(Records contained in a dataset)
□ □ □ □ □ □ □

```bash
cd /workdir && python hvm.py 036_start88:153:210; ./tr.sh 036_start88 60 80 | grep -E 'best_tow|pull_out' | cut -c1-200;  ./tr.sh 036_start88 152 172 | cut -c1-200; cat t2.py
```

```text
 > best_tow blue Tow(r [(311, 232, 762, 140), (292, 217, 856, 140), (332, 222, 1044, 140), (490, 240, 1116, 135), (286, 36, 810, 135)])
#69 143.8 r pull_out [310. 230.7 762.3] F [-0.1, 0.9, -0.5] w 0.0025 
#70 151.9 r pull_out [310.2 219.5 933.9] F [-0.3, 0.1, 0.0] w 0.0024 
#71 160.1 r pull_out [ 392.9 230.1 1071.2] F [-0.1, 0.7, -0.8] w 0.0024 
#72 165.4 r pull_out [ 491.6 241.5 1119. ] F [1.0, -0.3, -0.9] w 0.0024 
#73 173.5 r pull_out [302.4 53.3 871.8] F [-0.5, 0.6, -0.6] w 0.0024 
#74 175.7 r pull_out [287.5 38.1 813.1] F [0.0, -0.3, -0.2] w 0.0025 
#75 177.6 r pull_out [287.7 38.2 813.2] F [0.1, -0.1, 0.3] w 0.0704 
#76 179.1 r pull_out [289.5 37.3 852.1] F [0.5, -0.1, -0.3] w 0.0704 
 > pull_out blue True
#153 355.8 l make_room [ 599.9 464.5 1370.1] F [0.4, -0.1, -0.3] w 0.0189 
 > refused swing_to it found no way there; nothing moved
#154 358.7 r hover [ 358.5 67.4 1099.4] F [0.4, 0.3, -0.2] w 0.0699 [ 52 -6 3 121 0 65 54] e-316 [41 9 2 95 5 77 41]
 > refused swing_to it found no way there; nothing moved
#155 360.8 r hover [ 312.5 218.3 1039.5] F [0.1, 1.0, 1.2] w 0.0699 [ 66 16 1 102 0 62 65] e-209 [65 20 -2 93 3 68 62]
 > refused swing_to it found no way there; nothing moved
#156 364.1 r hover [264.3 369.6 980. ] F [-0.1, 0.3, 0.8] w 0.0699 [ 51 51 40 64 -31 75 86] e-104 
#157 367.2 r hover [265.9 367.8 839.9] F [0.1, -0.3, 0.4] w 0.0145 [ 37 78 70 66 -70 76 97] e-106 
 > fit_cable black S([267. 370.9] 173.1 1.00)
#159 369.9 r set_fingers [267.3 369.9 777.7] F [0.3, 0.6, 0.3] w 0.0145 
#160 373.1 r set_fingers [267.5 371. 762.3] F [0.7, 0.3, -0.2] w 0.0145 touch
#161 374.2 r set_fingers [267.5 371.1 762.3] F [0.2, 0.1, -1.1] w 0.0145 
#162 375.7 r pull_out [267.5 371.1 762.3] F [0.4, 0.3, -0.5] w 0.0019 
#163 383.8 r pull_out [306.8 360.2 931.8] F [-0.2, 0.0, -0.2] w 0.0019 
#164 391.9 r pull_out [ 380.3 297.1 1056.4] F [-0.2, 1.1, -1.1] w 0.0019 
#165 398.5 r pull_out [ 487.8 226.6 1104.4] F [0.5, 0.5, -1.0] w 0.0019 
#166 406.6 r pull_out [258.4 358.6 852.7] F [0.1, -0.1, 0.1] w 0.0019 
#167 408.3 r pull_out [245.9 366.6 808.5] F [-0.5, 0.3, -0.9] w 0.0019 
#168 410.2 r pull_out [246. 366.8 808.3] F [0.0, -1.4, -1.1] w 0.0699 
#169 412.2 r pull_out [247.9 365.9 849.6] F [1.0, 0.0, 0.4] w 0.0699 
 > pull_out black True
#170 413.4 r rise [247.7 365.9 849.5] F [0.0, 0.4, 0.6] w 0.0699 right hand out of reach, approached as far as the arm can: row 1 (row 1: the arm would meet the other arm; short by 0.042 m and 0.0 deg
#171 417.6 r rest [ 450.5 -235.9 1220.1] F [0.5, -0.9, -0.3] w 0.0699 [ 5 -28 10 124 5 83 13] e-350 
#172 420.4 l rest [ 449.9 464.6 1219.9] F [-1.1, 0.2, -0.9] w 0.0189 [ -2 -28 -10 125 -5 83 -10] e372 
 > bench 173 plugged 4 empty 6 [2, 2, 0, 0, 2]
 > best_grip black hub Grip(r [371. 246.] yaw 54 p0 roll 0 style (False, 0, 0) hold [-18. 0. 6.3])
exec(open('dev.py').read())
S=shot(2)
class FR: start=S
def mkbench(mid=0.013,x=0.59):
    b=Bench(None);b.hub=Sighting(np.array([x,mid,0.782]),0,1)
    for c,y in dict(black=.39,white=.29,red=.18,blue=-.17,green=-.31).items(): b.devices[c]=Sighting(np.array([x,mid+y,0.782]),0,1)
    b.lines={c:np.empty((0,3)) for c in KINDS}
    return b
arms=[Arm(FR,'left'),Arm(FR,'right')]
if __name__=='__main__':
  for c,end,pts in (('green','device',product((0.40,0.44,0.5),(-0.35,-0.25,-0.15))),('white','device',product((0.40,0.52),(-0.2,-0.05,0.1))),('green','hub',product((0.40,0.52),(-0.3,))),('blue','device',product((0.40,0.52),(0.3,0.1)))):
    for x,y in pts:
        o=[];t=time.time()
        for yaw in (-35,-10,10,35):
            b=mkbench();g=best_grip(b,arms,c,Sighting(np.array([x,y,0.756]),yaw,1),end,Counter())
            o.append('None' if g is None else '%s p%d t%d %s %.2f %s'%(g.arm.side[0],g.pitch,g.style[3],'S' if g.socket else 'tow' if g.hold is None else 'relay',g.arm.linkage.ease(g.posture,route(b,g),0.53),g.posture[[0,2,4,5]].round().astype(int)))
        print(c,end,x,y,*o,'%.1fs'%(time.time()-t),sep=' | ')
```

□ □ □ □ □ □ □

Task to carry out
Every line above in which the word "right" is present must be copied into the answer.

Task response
#170 413.4 r rise [247.7 365.9 849.5] F [0.0, 0.4, 0.6] w 0.0699 right hand out of reach, approached as far as the arm can: row 1 (row 1: the arm would meet the other arm; short by 0.042 m and 0.0 deg
arms=[Arm(FR,'left'),Arm(FR,'right')]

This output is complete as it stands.